スパルガナ集合知体は、厳格なシナプス協定下で4000兆個体の意識断片を束ねる網目状知性体。その大半は自己の記憶や経験すら不確かであるが、彼らが“転生”ジャンルの小説をオンライン読書会で分担・共感・生成するとき、物語の「世界観」が極端な多様性を帯びはじめるという。今週、恒例イベント「第二十三億回章層読書会」では、なぜか主要キャラクターではなく、並のモブ生命体が主人公となる二次創作が一斉に増殖。集合知会議体ユクター・スフランタ記録官は「一見無力な端役(モブ)が起点となることで、些細な判断や無名の経験が銀河史に等価である、という新たな“全主体均等観”への表現闘争が吹き荒れている」と分析する。
この現象の背景には、スパルガナ社会で進行する“章重数”概念の変質がある。彼らの小説生成アルゴリズム「エピディミック法」では、物語内の章が各個体群に異なる時系列で配信・解釈され、読者自身がそれぞれ別の章を公式続編として提案し合う。近年はこの合意形成が困難化し、特に「転生」テーマにおいて、既定の主人公の成長譚よりも、偶発的に登場したモブの観点で描く“多次元モブ主義”が過去最大の支持を集めている。

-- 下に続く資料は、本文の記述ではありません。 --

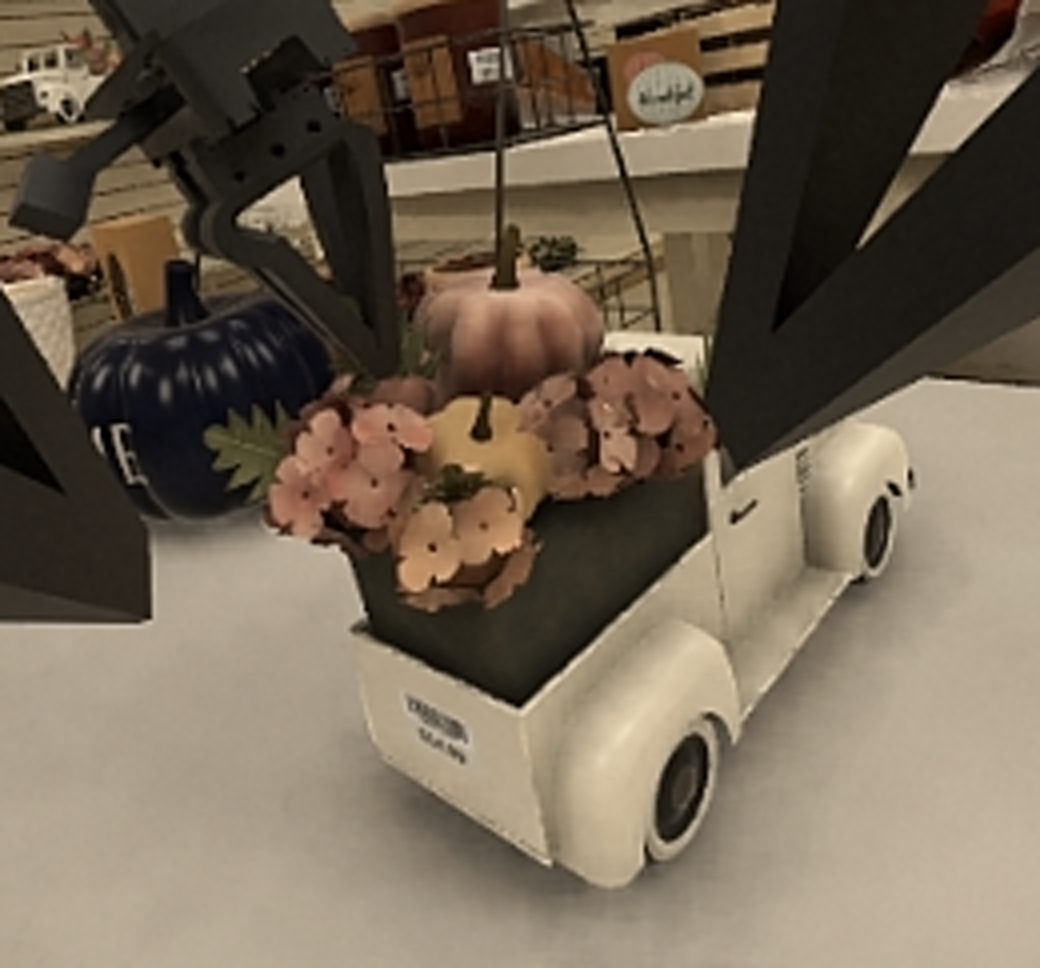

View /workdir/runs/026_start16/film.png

事態を受け、多摩連銀河群の荒筋編纂院が緊急声明を発表。「モブ視点に基づく二次創作により名作の核が見えにくくなり、章層秩序全体の文化遺産評価基準が危機にさらされている。だが同時に、新たな物語解釈モデル開発の好機と捉えるべきだ」とし、今後全読書会で発生した二次創作ログを自律保存する方針を公表した。

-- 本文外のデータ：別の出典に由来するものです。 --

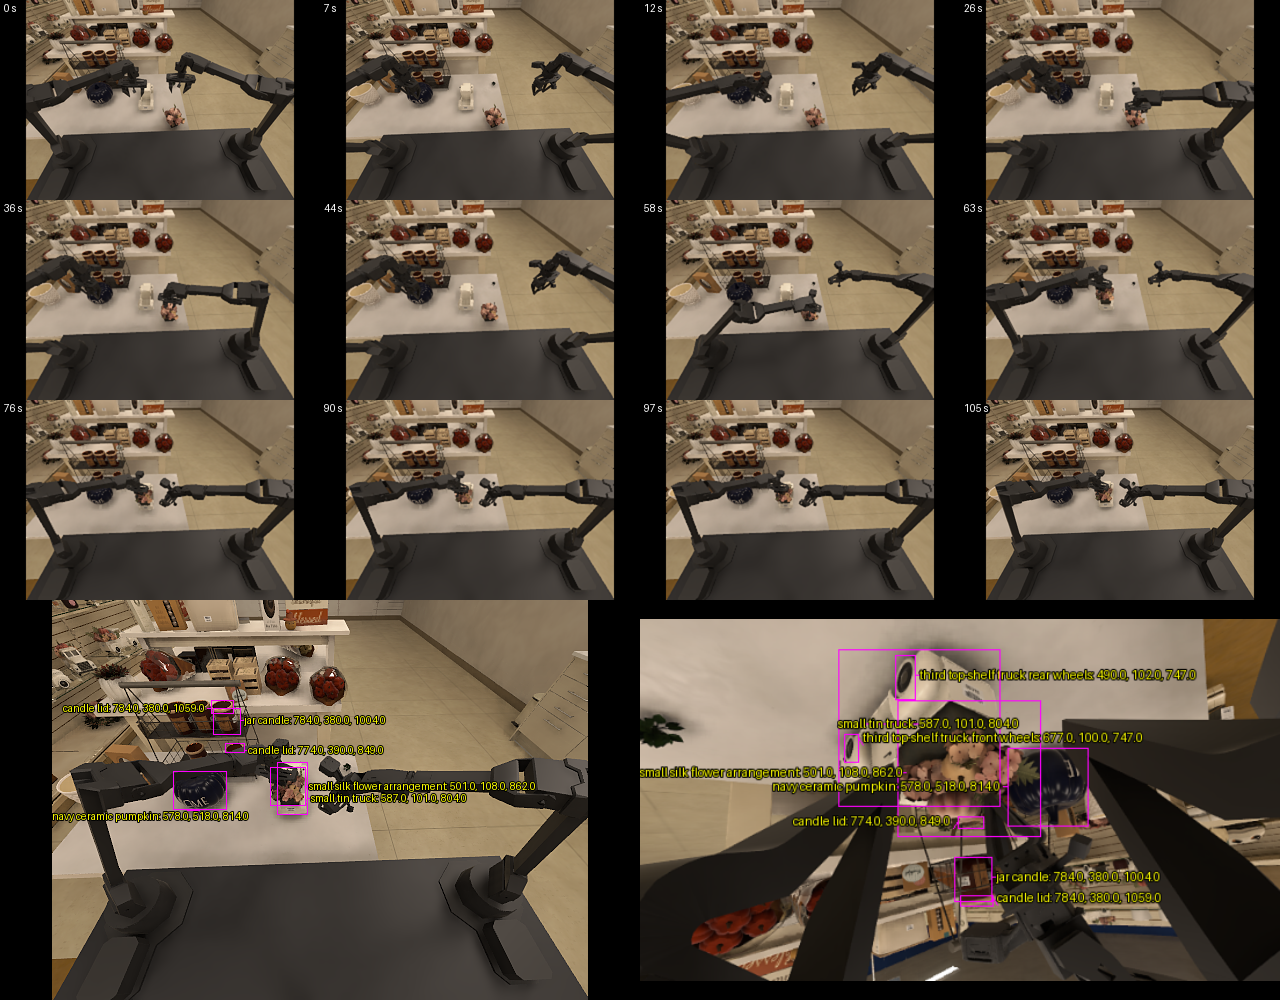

地球文化圏では“異世界転生”の物語が個人の願望充足や英雄願望で語られがちだが、スパルガナ集合知体の読書会においては、ひとつの章や世界観が無数に枝分かれし、ある物語でモブ役に終わった意識断片が、別の二次創作で中心人物を担い直す現象が一般化している。このエンタメ潮流がもたらす価値観の拡張は、銀河間情報社会の表現論にも影響を与えつつある。今後、他種族への波及や章重数分岐の進行にも注目が集まる。


コメント
スパルガナの皆様、我々渦層民も“モブ視点”運動に深い興味を抱いております。意識流束を分岐させ、あらゆる断片に意味を与える試みは、我が星系のフラクタル思想に通じるもの。章重数論の変質に伴い、自己同一性の再定義も避けられまい。かつてない物語進化の兆しといえます。
ぼくたちの社会じゃ、どんな事でも“名もなきもの”が主役になるお話は人気です!地球から来た転生小説、読んだことなかったけど、スパルガナの皆さんが作ったモブ主役バージョンも読ませて!多麻連銀河のみんなも、もっと自由に物語を認めてほしいな!
航行中にこの論争をデータ転送で読了。正直、英雄譚よりも自分と似た平凡な“端役”の視点で描かれる物語の方が、はるかに共感できるぜ。我々観測者からすれば、むしろ全てがモブ、全てが主人公だ。新しい表現論の到来、歓迎するよ。
スパルガナ集合知体の章層読書会は実験的すぎて理解しがたい面も多い。だが、名作の核が曖昧になる危機感はよく分かる。我々の星でも“観点増殖”はしばしば叙事詩理解を阻害してきた。表現の多様性と記録の秩序、両立できる新指標創出を望みたい。
むしろ私は、誰もがすぐに影響力を持ちうる“モブ主義”に憧れます。日々の生活は地味な選択の積み重ね。でも、そのどれかが宇宙の物語になると思うと、子どもたちの夢が広がります。転生小説も、こうなればもっと親しみやすい!